To address this, a new version of the program, Cubase SX (based on Steinberg’s flagship post-production software Nuendo) was introduced, which dramatically altered the way the program ran. This version required much relearning for users of older Cubase versions. However, once the new methods of working were learned, the improvements in handling of audio and automation made for a more professional sequencer and audio editor.

A notable improvement with the introduction of Cubase SX was the advanced audio editing, especially the ability to ‘undo’ audio edits. Early versions of Cubase VST did not have this ability. Cubase SX also featured real-time time-stretching and adjustment of audio tempo, much like Sonic Foundry‘s ground-breaking ACID.

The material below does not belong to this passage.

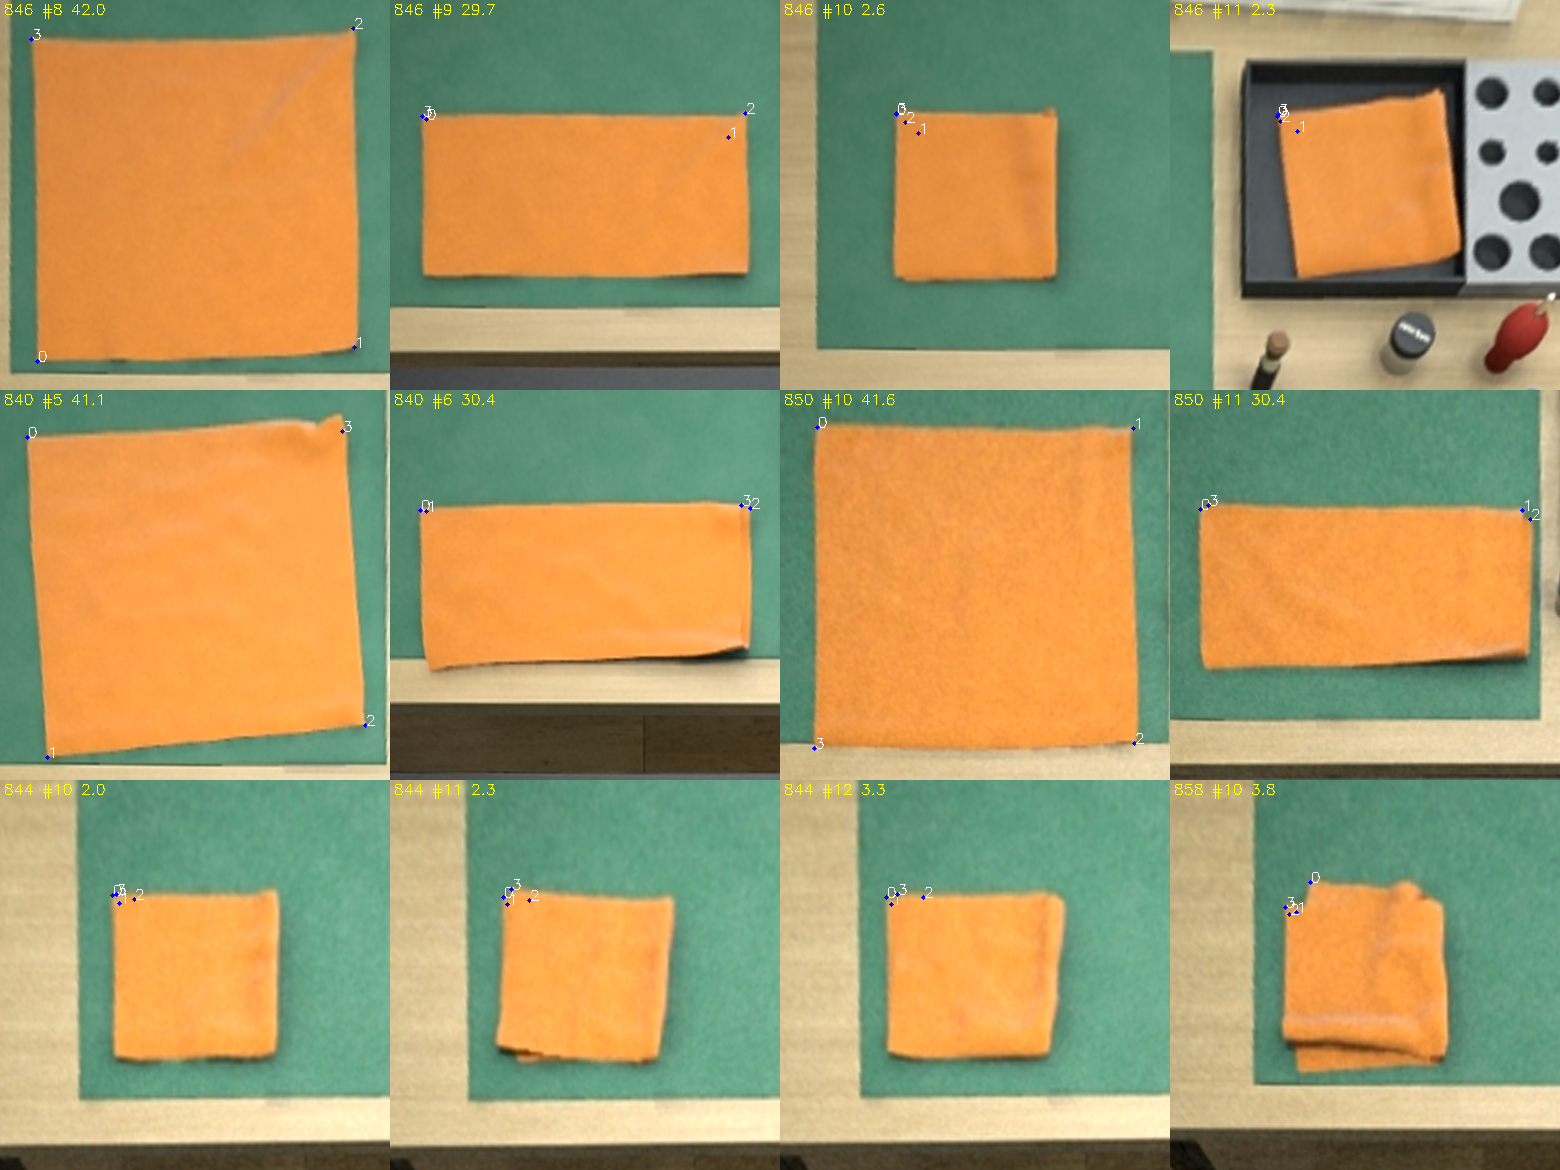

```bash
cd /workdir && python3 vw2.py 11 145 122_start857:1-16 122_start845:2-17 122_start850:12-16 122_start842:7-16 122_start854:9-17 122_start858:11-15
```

In January 2003, Steinberg was acquired by Pinnacle Systems, within which it operated as an independent company before being sold to Yamaha Corporation in December, 2004.[5]

In September 2006 Steinberg announced Cubase 4 – the successor to Cubase SX3. Notable new features include ‘control room’, a feature designed to help create monitor mixes, and a new set of VST3 plug-ins and instruments.

There are also lighter economic alternatives by Steinberg, originally named Cubasis, later becoming Cubase SE and then Cubase Essential at version 4. For its sixth generation, the program was renamed Cubase Elements 6. The name change was done presumably, because its rival Cakewalk had taken the Essential branding for its own entry-level DAW software, Sonar X1 Essential.

While the full version of Cubase features unlimited audio and MIDI tracks, lesser versions have limits. For instance, Cubase Elements 6 has a maximum of 48 audio track and 64 MIDI tracks and Cubase Artist 6 offer 64 audio and 128 MIDI tracks.

In 2013, Steinberg introduced Cubasis for iPad, a Cubase for iOS. This version was a full rewrite and supports MIDI and audio tracks, audiobus and virtual MIDI to work with external music apps from the first versions.[6] In 2016, Cubasis 2 was released as a free update with new features such as real-time time-stretching, pitch-shifting for changing the key, a “channel strip” effects suite, and new plug-ins and sounds.[1] In 2017, Steinberg received the MIPA (Musikmesse International Press Award) for Cubasis 2 in the Mobile Music App category at the Musikmesse in Frankfurt.[2] In late 2019, Cubasis 3 followed as a new app and included group tracks, a “Master Strip” effects suite, a revamped MediaBay, more effects and many more features in addition to iPhone support. In mid-2020, Cubasis 3 was released for Android tablets and smartphones.